Deux jeunes campagnards quittent la ferme familiale, par ennui, pour se rendre en train à Kaliningrad, bourgade industrielle donnant sur la Baltique. Bartas s'évertue à sublimer un paysage nonchalant de l'extérieur par une mise en scène attachante de lieux de promenades citadines.
Errant sur la côte, deux femmes accompagnées d'un aliéné s’assoient sur le béton gris. Le rythme s'effiloche, les mots perdent de leur sens, perdent leur place dans ce cinéma. La saveur de la rencontre terne et séquentielle s'alimente de regards furtifs entre les deux duos que l'on est amené à suivre. Un intérêt réciproque et sans attaches se dessine.
Les jeunes hommes déambulent aux côtés des femmes, tantôt par deux, tantôt à quatre, parfois aussi seuls. Dans ce cas, la solitude l'emporte le plus souvent, pour le plus grand bonheur du spectateur. Bartas suit ces péripéties avec une minutie profonde.
La maison de jeunes gens perdues leur refuse une chambre, une des jeunes femmes ayant causé des soucis par le passé, quand elle rentrait accompagnée.

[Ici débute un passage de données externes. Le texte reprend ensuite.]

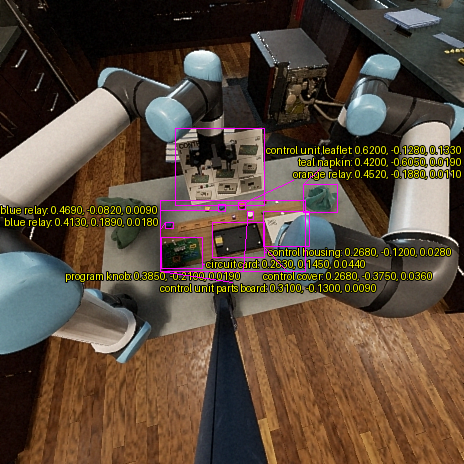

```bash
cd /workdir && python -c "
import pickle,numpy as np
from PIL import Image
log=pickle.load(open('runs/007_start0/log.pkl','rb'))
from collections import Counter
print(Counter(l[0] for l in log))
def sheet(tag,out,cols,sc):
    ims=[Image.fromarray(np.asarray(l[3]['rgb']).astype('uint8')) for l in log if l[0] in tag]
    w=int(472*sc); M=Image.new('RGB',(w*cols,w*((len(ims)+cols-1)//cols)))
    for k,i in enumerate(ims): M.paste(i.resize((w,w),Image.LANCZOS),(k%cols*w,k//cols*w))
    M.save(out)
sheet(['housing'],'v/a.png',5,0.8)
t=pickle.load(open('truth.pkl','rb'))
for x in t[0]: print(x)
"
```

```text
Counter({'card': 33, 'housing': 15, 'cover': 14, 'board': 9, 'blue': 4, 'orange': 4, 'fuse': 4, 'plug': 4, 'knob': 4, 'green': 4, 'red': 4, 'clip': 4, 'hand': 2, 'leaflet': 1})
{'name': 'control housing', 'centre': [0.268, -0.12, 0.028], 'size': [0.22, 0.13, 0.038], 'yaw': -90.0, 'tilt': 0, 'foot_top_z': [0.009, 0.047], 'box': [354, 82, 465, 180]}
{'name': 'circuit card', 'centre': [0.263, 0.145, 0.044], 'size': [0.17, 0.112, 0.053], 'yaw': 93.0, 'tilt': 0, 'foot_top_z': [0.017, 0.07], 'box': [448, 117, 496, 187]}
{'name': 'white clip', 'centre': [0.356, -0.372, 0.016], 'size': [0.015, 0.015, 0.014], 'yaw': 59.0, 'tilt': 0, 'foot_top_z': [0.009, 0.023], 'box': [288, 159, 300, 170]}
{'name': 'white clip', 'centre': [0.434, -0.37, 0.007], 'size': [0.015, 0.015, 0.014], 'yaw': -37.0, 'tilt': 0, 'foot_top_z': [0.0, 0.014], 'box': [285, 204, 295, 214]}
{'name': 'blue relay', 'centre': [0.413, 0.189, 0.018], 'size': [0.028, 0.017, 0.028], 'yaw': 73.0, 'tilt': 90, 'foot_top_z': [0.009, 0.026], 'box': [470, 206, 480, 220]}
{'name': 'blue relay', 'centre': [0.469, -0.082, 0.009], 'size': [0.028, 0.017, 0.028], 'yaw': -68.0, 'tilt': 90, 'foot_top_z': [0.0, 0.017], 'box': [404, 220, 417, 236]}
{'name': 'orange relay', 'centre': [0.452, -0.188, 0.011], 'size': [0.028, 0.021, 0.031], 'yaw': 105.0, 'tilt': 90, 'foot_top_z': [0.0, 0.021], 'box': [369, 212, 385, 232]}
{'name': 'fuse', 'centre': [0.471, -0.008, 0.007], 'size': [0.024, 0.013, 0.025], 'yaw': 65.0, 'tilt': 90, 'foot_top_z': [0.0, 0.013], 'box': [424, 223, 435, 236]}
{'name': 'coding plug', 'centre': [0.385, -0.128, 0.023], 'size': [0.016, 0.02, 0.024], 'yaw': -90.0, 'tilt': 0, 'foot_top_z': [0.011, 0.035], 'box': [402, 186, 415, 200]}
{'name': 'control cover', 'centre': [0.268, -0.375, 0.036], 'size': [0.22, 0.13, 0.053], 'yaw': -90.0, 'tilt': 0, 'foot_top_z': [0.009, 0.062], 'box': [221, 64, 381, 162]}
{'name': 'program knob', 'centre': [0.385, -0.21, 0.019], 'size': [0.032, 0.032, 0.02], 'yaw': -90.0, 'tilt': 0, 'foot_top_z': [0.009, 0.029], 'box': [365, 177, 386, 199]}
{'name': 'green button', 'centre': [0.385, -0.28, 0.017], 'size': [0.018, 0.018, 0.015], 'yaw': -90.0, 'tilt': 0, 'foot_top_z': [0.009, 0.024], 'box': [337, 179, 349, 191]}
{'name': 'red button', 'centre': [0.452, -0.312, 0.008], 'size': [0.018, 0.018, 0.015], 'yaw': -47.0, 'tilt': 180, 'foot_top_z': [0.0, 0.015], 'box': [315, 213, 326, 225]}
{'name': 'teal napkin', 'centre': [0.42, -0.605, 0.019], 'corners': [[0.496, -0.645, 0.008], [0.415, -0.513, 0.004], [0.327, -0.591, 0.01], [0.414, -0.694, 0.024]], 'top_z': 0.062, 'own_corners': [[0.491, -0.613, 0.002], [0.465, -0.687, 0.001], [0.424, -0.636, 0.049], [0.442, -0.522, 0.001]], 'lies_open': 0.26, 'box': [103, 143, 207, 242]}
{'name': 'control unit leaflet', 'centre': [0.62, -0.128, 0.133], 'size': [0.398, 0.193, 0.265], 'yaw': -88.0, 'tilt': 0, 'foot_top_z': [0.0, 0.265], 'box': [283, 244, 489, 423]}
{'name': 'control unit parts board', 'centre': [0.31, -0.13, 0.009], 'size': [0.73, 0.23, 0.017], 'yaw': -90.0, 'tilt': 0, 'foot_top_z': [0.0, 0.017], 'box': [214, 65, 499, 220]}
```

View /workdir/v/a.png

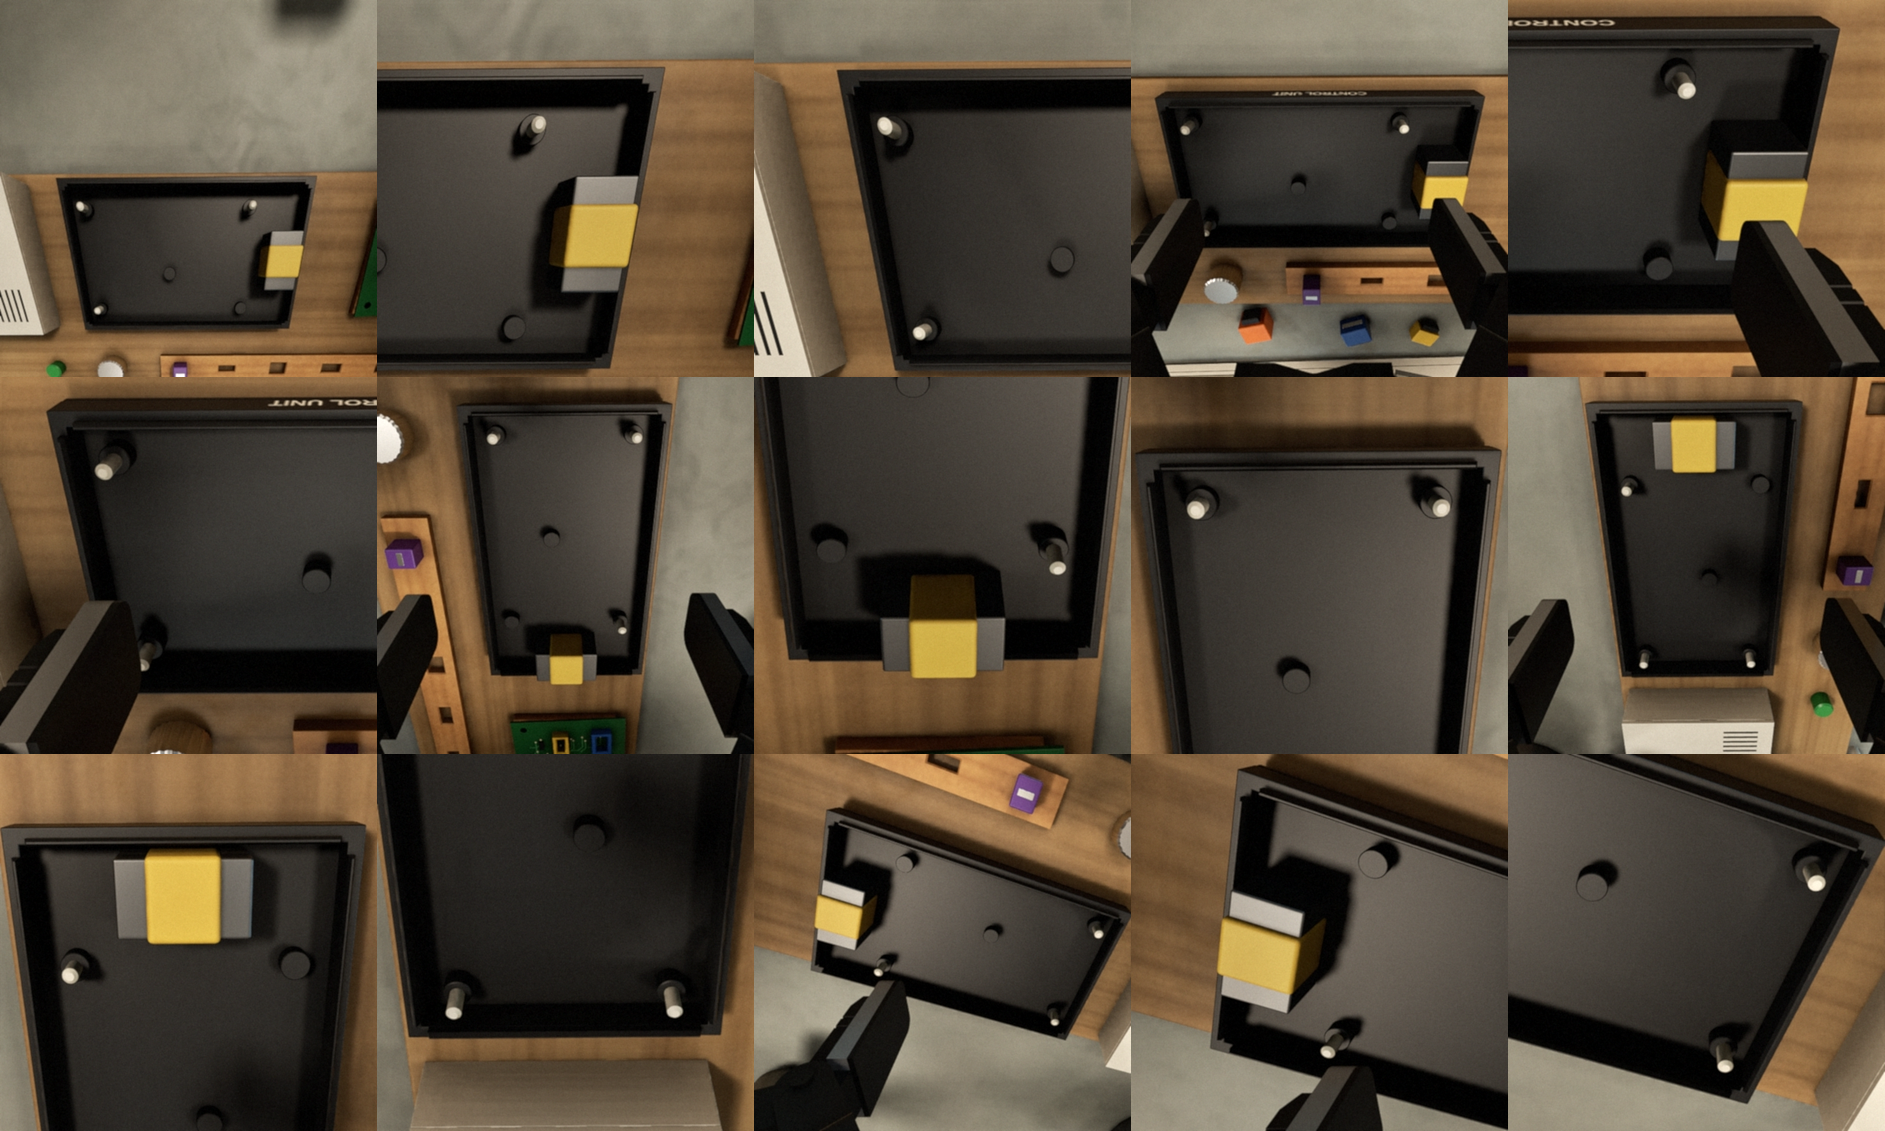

Une crise d'angoisse commence et se résout rapidement, lentement, follement ; sur un éclat de rire incessant. Tandis que leur chemin se voit agrémenté de tuiles à gravir pour finalement retomber au fond du trou de l'habitation déjà insalubre.
La présence dans la cour de l'hôtel d'un homme accroché péniblement à sa canne est d'abord évasive, avant d'alimenter subitement un moment divinatoire au cours d'une discussion, alimentée d'un drôle d'alcool avec un des jeunes de la troupe, autour de la quiétude comme horizon d'attente.
Les errances post-adolescentes captées par un mouvement perpétuel et ondulatoire rendent propices au visionneur de s'adonner à une contemplation sur ses propres mémoires, ses propres bribes de passé. Le reflet de l'éternel retour dans la vitre d'un train en partance est à ce titre exemplaire de la profondeur de l'image poétique que propose ce film radical dans son esthétique, authentique dans sa description d'un voyage quelconque, puissant dans les manières d'être de campagnards en lutte contre l'ennui de l'univers campagnard, familial, traditionnel.
Ce film exigeant se médite pas à pas. Si tant est que l'on s'assoit dans le bon fauteuil, tranquillement, et sans attente quelconque.